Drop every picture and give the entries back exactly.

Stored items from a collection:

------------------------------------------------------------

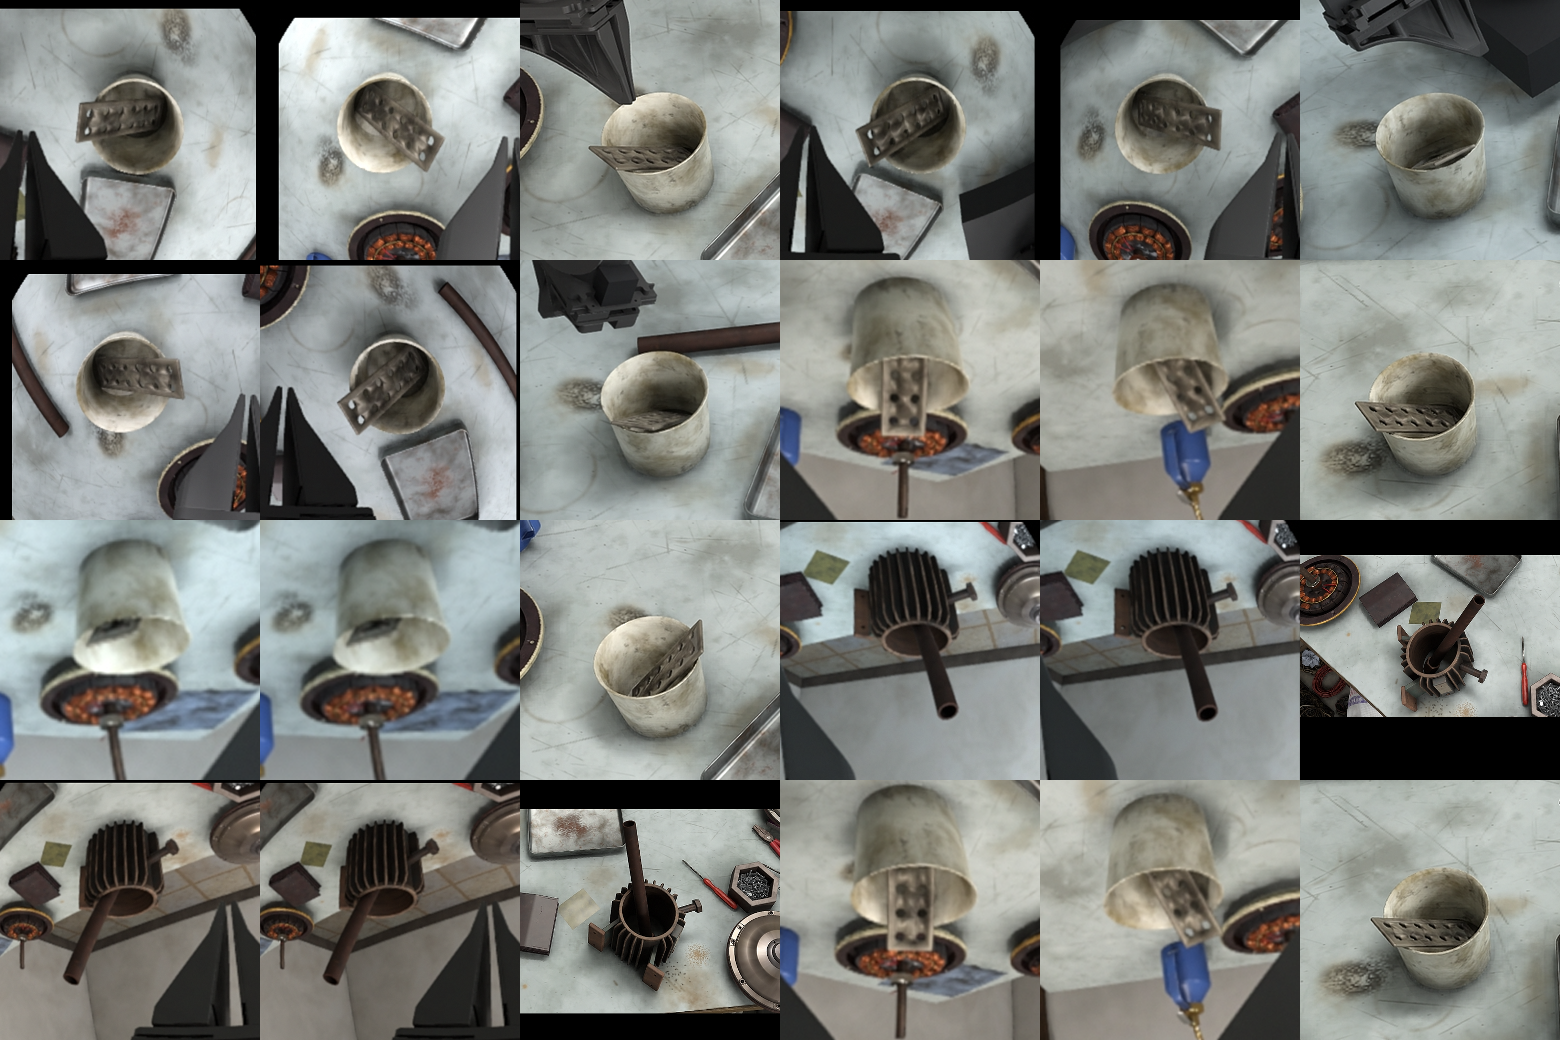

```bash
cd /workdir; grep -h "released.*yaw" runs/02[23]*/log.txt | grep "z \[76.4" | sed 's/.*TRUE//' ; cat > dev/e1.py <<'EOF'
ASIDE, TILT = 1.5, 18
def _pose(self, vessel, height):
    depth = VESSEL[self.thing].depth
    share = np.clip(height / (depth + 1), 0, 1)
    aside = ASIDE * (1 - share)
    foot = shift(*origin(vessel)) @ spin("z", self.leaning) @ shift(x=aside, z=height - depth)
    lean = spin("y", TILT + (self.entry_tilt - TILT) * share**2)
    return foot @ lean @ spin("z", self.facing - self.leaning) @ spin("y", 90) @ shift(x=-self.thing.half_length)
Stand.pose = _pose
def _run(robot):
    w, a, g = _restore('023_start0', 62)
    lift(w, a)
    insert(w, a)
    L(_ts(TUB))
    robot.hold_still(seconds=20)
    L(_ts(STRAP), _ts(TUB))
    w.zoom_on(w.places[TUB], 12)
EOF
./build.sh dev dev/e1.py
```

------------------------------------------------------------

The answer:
```bash
cd /workdir; grep -h "released.*yaw" runs/02[23]*/log.txt | grep "z \[76.4" | sed 's/.*TRUE//' ; cat > dev/e1.py <<'EOF'
ASIDE, TILT = 1.5, 18
def _pose(self, vessel, height):
    depth = VESSEL[self.thing].depth
    share = np.clip(height / (depth + 1), 0, 1)
    aside = ASIDE * (1 - share)
    foot = shift(*origin(vessel)) @ spin("z", self.leaning) @ shift(x=aside, z=height - depth)
    lean = spin("y", TILT + (self.entry_tilt - TILT) * share**2)
    return foot @ lean @ spin("z", self.facing - self.leaning) @ spin("y", 90) @ shift(x=-self.thing.half_length)
Stand.pose = _pose
def _run(robot):
    w, a, g = _restore('023_start0', 62)
    lift(w, a)
    insert(w, a)
    L(_ts(TUB))
    robot.hold_still(seconds=20)
    L(_ts(STRAP), _ts(TUB))
    w.zoom_on(w.places[TUB], 12)
EOF
./build.sh dev dev/e1.py
```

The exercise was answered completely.